権利行使するだけが知的財産権を取得する理由ではない

特許権を始めとする知的財産権は取得するのが目的ではなく手段であるという話をしているのだが、いざ権利を取得しようとすると、どうしても特許が一番という特許原理主義から抜け出せないことが多い。

特許以外にも実用新案がありますと勧めても、実用新案は無審査だからいざとなったら使えない、意匠を勧めると意匠は権利範囲が狭いから使えない、というように、特許以外の権利についてダメ出しをしながら特許を取得する理由を正当化している。

これらの理由は主として権利行使を行う場合の特許権の優位性を言っているのだが、権利者の果たしてどの程度の割合が実際に権利行使をするのだろうか。

損害賠償や差止請求などの訴訟事件は日本ではほんの一部であるし、訴訟の前哨戦である警告書の送付や、行政摘発である税関の輸入差止めにしても、いわゆる権利行使をするケースというのはとても少ない。

権利を活用しましょうと謳っているが、何も権利行使をしましょうと言っているのではなく、権利をお金に換えることも広義の権利行使の一つである。

権利をお金に換える、と言うと、ライセンスを思い浮かべるのだが、それ以外にも権利があることによって取引契約を優位にすすめたり、権利があることによってプロダクトのハイクオリティを宣伝するというという方法も、結果的に権利をお金に換えているのである。

狭義の権利行使以外の権利活用であるならば、権利行使を前提としたデメリットはなくなる、もしくは権利行使の優等生である特許権の取得がデメリットになるということもあるのである。

損害賠償請求や差止請求などの権利行使をしないという前提なら権利行使に耐えるような審査は不要になり、実用新案が選択肢になる。

文言解釈による権利の広い射程が不要であれば、一目瞭然の図面で権利範囲を確定する意匠が選択肢になる。

実用新案も意匠も特許に比べれば遥かに低廉な費用で登録維持でき、かつ登録率も高い。

もしもすべての側面で特許権が優位ということなら、実用新案登録制度も意匠制度も存続させる必要はないわけで、それらを存続させている理由はメリットがあるからである。

日本の実用新案や中国・欧州の意匠のように、無審査を採用している権利について、日本ではあまり評価されないので、そのことについて説明してみよう。

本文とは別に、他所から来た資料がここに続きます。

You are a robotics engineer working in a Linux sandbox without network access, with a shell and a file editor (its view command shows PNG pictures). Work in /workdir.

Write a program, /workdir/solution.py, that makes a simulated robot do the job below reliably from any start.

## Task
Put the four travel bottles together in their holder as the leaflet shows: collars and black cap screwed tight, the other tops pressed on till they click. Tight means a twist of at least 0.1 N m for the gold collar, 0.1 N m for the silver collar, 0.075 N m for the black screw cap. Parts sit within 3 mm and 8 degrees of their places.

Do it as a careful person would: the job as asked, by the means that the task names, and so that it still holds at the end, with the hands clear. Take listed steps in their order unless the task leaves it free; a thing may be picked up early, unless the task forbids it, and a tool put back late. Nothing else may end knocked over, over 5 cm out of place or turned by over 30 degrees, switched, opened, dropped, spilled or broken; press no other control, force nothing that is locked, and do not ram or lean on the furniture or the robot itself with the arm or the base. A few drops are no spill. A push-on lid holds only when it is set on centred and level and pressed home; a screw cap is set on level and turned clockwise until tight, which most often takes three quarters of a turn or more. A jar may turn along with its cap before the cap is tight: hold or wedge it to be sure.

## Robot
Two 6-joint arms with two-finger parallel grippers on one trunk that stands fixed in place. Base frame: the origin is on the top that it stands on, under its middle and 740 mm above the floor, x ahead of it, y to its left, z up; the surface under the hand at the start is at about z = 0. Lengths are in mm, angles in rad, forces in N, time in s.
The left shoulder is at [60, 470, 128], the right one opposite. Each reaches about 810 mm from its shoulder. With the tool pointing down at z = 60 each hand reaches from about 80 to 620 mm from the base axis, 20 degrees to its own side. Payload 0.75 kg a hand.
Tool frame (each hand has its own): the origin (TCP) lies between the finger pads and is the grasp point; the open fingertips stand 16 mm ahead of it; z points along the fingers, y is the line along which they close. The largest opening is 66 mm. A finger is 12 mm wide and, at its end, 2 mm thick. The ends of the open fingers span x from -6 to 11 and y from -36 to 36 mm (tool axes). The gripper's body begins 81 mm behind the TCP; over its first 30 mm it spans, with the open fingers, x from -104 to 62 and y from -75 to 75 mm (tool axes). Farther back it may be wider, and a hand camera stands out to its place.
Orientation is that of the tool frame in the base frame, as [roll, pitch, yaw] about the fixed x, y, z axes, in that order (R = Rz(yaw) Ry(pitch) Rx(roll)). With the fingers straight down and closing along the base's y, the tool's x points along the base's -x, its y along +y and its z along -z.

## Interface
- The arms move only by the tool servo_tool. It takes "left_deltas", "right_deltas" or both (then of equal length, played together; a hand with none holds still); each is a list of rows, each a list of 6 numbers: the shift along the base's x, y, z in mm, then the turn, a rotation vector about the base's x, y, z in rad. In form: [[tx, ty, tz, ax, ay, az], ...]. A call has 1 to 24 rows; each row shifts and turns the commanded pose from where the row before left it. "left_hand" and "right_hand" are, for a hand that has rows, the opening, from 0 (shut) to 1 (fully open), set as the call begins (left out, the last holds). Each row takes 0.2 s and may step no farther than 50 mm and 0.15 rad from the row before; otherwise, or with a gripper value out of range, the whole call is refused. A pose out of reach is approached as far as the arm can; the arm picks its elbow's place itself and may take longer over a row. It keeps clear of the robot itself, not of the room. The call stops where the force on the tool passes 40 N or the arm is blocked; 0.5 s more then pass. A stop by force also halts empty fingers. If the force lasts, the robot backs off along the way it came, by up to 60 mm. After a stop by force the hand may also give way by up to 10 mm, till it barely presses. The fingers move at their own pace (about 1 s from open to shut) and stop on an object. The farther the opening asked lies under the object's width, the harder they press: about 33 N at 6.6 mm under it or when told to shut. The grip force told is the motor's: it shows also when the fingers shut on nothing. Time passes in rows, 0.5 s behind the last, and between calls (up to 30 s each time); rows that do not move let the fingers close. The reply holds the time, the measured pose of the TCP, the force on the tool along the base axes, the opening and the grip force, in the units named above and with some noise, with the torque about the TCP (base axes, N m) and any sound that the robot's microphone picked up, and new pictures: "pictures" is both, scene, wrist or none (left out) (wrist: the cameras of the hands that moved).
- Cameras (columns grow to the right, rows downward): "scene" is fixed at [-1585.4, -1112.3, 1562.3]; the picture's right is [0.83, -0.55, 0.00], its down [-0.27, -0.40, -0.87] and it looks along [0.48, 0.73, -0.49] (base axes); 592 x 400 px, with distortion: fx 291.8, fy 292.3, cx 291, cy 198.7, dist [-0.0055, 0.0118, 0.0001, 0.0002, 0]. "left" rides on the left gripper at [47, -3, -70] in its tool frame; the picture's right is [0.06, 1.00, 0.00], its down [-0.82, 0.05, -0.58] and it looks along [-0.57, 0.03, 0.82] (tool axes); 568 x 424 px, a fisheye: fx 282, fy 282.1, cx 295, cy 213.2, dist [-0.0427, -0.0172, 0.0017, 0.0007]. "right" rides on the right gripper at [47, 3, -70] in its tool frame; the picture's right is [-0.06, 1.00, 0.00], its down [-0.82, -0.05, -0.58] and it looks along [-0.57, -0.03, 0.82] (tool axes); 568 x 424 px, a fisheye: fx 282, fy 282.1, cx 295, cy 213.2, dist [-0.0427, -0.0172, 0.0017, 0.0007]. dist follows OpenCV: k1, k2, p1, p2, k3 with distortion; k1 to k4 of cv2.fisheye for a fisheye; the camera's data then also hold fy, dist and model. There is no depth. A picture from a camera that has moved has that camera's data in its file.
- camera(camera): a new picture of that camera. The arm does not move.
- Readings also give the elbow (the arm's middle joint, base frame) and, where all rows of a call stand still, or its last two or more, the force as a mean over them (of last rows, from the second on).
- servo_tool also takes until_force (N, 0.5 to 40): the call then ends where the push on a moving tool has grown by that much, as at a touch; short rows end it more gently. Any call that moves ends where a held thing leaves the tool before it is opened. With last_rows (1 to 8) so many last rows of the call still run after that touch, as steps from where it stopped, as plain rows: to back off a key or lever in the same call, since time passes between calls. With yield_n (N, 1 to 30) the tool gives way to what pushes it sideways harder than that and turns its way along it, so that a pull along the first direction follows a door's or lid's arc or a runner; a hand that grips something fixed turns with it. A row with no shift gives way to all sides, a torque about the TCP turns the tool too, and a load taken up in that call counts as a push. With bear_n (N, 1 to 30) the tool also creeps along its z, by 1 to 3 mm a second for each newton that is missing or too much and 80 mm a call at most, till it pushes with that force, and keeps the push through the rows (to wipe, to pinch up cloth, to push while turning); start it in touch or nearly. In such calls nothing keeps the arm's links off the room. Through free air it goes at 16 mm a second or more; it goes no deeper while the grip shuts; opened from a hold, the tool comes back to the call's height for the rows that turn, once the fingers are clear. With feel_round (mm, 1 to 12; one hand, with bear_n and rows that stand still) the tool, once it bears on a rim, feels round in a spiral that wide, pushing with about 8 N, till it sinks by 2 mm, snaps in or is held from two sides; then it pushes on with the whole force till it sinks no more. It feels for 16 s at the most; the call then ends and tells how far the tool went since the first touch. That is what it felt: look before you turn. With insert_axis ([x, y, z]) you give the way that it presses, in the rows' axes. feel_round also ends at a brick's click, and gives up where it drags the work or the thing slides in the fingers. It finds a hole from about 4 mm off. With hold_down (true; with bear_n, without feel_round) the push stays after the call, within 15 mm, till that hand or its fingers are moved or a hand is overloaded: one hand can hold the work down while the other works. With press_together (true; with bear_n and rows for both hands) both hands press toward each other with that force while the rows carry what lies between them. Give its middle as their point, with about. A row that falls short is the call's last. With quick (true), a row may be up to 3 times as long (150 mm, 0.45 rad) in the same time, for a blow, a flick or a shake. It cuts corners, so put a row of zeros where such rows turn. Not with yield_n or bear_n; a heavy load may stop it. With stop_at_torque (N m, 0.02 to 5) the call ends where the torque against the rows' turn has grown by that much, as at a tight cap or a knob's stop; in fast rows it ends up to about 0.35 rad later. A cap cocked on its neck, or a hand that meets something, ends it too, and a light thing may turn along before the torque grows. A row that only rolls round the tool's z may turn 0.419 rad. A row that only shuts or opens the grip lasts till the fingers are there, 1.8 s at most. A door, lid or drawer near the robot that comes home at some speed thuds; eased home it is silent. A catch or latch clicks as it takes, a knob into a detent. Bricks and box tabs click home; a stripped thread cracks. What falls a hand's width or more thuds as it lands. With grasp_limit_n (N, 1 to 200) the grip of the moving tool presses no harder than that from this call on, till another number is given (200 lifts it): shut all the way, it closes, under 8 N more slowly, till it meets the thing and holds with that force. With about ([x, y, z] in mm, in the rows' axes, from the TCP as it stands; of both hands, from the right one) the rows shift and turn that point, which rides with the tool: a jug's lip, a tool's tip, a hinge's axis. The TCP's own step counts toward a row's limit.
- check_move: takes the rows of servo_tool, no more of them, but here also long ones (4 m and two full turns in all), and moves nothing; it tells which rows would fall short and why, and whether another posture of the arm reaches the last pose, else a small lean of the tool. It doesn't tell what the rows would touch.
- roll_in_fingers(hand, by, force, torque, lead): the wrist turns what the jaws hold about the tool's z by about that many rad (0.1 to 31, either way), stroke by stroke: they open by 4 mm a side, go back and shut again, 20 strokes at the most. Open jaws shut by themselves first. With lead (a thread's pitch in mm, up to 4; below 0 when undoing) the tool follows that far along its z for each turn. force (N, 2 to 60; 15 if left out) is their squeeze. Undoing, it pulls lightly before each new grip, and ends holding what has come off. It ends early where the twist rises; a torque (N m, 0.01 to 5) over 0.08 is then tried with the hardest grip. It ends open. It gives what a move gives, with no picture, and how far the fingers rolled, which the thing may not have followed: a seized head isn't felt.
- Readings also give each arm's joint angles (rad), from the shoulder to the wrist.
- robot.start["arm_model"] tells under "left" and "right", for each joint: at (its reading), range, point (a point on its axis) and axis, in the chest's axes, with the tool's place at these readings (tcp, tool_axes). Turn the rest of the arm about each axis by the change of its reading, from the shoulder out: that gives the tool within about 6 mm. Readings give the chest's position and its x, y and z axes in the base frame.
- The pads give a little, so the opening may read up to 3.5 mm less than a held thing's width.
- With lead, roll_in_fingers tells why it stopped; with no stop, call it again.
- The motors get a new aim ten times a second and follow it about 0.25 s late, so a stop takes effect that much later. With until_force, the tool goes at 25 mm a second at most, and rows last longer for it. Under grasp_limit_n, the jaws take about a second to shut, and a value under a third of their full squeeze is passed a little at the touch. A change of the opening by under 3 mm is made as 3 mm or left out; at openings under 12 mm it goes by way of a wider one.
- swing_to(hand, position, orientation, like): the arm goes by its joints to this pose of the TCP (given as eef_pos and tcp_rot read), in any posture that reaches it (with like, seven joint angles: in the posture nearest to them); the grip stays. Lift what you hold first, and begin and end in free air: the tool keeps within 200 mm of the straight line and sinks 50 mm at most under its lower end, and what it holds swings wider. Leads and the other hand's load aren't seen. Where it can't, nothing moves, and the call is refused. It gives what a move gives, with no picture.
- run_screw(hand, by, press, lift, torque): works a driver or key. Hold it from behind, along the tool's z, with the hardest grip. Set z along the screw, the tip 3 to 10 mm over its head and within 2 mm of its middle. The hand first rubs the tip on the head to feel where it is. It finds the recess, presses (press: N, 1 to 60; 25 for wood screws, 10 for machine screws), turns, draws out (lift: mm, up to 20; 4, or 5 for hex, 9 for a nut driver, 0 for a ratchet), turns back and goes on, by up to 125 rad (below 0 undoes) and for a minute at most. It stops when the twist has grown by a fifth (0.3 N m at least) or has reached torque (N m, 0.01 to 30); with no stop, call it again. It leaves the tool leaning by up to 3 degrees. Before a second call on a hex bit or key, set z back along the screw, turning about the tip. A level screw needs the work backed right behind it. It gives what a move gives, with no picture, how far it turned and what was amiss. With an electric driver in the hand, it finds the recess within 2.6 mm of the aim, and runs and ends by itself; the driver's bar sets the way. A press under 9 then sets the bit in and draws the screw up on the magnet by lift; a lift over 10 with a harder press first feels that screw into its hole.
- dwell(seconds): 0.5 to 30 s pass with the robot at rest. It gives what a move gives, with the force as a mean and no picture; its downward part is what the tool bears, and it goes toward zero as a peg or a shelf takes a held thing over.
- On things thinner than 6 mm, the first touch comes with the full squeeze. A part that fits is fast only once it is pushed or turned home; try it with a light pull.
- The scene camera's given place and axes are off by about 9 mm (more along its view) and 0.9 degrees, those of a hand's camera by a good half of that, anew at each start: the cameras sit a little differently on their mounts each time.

まず審査を経たから権利が完璧であるということにはならない。

特許審査は一応の特許性を保証しているに過ぎす、権利を無効にするに足りる資料は必ず存在するものである。

したがって審査を経た権利であっても無効になる可能性はあり、その点から見れば無審査で登録された権利と同じということができる。

審査を得て登録された権利も無審査で登録された権利も同じ権利であり、侵害訴訟にでもならない限り無審査登録の権利が軽く扱われることはない。

権利侵害に対する行使のみが権利取得の目的ではないのだから、登録のハードルが高い特許権の取得にこだわらず、実用新案や意匠にも目を向けてみよう。